5 Reasons June Is an Amazing Month for YA

June YA releases

This month we’re devouring YA reads with unreliable narrators, unlikely romances, and a skin-crawling mermaid story we highly recommend bringing to the beach (just don’t expect to log much time in the water). Here are 5 of the most exciting young adult titles coming out in June:

Say What You Will, by Cammie McGovern
Amy is a fabulously blunt high-school senior with cerebral palsy, trying to learn the art of making friends before she goes to college. Matt is her OCD-afflicted classmate, in over his head from the minute he signs on to be one of Amy’s student aides—or, as she puts it, one of the people her parents are paying to pretend to be her friend. Possessed of a quick mind and an uncooperative body (among other handicaps, she can speak only through a machine), Amy makes it her mission to rehabilitate shy, isolated Matthew. The friendship and tentative romance that blossom between these misfits is warm and funny without being cloying.
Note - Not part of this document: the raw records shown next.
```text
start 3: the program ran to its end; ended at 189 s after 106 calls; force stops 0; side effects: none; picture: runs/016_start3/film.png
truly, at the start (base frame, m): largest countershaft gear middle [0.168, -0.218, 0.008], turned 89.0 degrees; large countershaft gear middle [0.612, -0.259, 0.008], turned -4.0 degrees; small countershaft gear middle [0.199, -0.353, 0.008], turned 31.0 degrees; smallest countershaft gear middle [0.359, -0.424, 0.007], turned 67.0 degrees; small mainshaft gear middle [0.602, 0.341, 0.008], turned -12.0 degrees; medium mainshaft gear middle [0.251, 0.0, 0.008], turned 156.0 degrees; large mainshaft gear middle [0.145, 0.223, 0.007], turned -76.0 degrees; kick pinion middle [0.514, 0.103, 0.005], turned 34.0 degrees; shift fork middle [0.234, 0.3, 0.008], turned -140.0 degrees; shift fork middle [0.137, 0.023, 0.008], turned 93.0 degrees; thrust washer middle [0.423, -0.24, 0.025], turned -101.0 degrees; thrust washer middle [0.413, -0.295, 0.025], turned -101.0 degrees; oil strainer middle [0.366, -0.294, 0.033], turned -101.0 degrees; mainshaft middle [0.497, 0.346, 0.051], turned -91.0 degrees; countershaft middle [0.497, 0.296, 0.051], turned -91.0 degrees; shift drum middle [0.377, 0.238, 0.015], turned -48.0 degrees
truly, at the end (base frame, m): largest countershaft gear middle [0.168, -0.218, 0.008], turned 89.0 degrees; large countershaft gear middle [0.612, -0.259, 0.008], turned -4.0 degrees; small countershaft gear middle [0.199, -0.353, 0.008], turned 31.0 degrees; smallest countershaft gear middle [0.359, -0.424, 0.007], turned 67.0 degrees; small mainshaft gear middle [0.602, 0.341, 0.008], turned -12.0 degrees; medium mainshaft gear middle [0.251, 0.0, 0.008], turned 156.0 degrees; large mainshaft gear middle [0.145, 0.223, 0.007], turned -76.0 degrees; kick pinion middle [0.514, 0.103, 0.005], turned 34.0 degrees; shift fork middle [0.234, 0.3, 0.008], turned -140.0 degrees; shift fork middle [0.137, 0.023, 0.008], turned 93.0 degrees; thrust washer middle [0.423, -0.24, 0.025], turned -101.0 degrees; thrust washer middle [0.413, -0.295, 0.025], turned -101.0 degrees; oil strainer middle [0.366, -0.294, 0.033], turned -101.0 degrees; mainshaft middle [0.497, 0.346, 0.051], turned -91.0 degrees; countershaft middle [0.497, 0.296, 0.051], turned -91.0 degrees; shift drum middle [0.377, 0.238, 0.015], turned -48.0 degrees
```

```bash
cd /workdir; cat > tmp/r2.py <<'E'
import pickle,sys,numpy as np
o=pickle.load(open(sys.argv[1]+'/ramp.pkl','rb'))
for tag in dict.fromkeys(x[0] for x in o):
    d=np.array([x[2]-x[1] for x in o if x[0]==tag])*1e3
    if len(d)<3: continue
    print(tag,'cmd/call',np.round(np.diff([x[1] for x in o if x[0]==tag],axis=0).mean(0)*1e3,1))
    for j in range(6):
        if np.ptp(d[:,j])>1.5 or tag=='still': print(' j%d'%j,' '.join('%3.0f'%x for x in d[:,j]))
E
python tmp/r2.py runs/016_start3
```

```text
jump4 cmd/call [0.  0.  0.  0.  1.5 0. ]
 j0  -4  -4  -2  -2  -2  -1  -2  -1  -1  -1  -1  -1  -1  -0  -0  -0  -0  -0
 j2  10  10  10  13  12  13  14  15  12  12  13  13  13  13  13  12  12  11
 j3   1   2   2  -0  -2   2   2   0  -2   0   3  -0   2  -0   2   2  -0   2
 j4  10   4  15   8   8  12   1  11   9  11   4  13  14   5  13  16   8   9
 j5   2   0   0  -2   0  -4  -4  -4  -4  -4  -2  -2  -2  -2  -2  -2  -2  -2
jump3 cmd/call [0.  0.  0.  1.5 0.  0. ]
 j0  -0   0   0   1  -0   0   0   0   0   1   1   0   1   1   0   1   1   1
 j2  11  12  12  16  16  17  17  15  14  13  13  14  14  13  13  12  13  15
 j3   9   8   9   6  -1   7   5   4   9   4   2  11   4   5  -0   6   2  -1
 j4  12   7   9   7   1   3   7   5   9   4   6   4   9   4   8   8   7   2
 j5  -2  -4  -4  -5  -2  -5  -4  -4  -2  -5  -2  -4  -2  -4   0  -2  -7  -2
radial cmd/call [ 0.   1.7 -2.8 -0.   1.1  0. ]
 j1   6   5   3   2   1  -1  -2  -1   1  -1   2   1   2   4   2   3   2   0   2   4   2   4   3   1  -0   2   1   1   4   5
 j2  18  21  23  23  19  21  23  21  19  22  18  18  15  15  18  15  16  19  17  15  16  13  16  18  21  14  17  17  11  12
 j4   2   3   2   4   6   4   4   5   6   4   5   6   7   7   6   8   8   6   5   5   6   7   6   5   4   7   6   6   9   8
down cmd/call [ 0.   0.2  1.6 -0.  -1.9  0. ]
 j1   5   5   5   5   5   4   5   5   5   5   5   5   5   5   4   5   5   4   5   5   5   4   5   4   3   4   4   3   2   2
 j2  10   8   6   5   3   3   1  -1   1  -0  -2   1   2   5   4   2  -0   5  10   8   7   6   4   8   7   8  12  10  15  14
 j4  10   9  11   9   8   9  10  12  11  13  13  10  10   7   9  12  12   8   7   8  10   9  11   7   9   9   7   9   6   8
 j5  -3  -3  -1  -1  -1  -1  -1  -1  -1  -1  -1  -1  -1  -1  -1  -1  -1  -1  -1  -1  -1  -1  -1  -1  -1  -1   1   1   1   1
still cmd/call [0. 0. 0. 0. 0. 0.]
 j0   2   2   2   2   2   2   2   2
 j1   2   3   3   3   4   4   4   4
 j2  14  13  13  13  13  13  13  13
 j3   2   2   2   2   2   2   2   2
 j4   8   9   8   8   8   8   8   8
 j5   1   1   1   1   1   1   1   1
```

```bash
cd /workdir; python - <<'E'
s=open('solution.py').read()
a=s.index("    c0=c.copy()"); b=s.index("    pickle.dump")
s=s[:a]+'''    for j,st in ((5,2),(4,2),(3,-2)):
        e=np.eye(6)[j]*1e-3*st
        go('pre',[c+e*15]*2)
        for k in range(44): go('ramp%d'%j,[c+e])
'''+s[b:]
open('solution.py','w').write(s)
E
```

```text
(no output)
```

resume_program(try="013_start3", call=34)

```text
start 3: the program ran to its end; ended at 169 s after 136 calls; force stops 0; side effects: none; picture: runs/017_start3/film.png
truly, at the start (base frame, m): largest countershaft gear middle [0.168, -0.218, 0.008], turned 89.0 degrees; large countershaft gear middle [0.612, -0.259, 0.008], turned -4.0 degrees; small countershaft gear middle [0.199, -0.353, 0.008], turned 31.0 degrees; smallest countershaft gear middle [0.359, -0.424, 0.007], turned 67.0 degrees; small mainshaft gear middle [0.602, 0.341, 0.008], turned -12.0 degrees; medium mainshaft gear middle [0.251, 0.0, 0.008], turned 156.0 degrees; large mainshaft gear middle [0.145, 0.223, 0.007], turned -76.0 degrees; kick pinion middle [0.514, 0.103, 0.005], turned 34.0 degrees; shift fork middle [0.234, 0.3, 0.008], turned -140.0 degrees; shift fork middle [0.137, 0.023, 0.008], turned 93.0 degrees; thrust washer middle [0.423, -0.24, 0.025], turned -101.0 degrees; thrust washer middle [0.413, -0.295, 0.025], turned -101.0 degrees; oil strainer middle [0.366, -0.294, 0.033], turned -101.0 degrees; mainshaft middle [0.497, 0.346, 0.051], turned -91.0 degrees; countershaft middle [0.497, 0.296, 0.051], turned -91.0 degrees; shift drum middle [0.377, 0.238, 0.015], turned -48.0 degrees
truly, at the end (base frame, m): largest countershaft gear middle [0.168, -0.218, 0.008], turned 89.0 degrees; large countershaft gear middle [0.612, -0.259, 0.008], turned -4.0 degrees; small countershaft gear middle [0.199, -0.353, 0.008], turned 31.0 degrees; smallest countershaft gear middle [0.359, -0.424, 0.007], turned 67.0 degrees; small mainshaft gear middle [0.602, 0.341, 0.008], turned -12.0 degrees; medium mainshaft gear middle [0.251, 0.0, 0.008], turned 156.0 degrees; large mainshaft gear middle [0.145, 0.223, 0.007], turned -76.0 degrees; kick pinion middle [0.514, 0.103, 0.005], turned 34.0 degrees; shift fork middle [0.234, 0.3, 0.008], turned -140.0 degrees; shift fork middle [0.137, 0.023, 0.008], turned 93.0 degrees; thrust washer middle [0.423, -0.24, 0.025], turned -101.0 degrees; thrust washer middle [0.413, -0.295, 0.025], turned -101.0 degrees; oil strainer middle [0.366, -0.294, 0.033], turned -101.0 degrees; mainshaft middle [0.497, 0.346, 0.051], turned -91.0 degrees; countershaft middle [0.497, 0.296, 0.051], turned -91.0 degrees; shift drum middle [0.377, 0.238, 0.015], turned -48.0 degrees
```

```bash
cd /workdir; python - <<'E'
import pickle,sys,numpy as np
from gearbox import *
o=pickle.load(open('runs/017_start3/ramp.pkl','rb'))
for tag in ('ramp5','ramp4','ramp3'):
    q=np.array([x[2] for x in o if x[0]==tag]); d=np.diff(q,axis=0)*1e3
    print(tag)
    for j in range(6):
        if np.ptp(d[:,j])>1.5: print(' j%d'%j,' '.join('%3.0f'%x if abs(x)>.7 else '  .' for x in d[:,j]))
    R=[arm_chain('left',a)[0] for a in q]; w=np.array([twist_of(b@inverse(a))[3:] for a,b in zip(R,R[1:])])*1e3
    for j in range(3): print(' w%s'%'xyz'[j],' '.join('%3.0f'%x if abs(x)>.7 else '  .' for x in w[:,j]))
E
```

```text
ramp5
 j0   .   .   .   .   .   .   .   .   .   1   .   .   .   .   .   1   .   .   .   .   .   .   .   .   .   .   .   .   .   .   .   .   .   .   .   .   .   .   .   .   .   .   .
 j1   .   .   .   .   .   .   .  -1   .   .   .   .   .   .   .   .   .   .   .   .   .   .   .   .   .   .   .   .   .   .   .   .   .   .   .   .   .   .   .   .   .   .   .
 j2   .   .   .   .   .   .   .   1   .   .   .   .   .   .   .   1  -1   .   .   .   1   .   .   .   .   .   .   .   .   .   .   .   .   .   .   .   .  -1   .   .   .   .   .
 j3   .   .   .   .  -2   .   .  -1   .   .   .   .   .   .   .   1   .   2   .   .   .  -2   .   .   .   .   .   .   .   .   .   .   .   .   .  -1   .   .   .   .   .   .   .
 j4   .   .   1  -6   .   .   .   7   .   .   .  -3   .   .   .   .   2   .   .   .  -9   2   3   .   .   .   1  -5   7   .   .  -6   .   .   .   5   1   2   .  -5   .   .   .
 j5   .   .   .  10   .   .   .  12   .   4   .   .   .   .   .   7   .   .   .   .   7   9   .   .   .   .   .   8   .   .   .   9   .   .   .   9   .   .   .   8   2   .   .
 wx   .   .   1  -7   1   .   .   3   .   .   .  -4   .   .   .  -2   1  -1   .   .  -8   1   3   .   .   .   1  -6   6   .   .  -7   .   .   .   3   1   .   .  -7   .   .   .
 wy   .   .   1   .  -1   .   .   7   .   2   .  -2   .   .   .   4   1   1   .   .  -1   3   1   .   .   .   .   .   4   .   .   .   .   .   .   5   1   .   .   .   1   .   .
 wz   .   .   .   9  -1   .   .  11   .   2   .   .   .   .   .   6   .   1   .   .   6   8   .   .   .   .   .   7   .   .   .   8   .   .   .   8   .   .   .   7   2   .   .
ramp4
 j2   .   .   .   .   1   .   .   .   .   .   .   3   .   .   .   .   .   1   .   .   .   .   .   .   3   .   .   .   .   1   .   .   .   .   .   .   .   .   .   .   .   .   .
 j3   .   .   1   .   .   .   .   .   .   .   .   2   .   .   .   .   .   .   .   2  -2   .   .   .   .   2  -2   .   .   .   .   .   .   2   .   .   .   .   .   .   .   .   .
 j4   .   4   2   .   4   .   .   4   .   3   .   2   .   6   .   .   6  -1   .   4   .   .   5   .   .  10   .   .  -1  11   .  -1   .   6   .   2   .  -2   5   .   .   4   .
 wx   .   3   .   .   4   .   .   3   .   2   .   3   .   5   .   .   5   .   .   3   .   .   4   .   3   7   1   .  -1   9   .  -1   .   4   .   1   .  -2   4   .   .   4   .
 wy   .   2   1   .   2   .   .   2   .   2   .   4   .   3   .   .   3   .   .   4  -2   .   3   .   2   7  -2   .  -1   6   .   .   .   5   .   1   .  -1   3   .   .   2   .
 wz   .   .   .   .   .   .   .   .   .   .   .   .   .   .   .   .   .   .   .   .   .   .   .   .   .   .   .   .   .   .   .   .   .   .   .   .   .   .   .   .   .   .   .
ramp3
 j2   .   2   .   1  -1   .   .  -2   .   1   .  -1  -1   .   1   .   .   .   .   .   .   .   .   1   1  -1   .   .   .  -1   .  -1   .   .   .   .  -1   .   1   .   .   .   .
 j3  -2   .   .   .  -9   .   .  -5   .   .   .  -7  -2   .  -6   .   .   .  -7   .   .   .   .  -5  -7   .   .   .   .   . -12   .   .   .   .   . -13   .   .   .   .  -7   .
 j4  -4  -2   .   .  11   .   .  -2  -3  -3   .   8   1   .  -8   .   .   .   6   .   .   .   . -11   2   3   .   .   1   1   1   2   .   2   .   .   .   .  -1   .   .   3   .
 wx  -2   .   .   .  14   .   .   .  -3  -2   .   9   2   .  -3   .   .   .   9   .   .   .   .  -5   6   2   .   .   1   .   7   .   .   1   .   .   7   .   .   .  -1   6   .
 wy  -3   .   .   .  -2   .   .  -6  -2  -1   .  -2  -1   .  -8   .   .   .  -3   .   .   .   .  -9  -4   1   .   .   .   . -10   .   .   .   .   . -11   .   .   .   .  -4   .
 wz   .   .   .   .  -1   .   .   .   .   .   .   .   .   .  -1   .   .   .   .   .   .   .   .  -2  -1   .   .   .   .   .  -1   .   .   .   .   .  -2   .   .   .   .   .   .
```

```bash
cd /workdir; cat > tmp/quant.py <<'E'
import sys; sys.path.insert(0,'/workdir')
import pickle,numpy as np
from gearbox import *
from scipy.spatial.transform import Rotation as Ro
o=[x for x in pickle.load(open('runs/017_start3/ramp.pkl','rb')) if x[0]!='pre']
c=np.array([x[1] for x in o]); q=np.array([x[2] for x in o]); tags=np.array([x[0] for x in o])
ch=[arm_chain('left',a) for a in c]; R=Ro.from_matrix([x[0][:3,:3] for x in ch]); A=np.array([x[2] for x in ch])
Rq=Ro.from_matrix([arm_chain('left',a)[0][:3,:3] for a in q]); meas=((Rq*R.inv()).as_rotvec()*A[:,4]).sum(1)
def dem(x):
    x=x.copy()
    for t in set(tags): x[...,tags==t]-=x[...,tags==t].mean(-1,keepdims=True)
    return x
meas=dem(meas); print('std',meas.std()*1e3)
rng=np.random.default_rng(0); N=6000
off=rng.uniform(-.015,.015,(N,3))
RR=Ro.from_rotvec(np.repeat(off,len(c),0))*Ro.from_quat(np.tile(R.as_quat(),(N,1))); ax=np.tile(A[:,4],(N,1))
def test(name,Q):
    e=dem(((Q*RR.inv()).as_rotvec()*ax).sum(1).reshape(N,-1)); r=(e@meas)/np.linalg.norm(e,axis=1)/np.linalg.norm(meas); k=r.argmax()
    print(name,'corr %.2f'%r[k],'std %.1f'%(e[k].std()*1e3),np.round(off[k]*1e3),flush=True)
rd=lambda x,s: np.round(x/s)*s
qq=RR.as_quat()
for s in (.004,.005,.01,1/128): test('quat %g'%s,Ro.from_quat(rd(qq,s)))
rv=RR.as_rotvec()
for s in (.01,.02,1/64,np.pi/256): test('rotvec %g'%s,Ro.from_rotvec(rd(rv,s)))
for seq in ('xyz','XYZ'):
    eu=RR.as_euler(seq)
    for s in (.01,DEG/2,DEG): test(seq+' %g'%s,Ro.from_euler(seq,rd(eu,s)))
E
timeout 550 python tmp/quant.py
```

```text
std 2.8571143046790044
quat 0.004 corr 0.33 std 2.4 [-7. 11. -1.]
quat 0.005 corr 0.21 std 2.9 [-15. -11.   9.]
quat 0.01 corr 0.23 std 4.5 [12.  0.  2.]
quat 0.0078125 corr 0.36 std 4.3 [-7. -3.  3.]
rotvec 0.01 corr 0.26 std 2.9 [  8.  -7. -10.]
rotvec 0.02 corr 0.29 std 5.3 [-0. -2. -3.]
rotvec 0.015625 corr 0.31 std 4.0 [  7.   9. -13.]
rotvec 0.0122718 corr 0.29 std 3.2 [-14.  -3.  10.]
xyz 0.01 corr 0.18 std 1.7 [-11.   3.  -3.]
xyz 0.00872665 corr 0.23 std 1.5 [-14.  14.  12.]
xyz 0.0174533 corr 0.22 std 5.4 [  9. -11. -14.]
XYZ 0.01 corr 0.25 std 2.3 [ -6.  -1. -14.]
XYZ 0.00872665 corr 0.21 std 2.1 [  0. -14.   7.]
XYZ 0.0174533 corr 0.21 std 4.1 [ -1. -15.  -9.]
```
Ruin and Rising, by Leigh Bardugo
In Shadow and Bone and Siege and Storm, Bardugo created a chilly, evocative fantasy world combining elements of Tsarist Russia with a soaring mythology and a badass heroine fans can root for (not to mention a trio of very different love interests). Now, in the Grisha trilogy’s long-awaited final chapter, formerly fugitive Sun Summoner Alina goes on a supernatural and political quest, accompanied by her best friend and fellow rebels.

Don’t You Forget About Me, by Kate Karyus Quinn
Gardnerville is a small-town Shangri-la, a place where people grow old without growing sick, and few who live there ever choose to leave. The worm in the apple: every four years, Gardnerville’s teens are afflicted with a supernatural curse, which drives one or two of them mad or even murderous. Four years ago, Skylar’s older sister, Piper, led a group of teens to their deaths before disappearing. Now it’s another dangerous fourth year, and it’s time for Skylar to stop popping forget-me-not and start investigating her memories of what happened that night.

Inland, by Kat Rosenfield
Rosenfield delivers a genuinely creepy paranormal tale that will satisfy even non-genre fans. After becoming the only witness to her mother’s mysterious death at sea, Callie and her father leave their coastal home for the arid midwest, where an undiagnosed respiratory illness ravages her body and shrinks her life into a series of hospital visits. When her father reluctantly takes a job that brings them back to the coast, Callie’s health returns, her dangerous longing for the ocean spikes, and the fractured pieces of her past begin to come together into a very disturbing picture.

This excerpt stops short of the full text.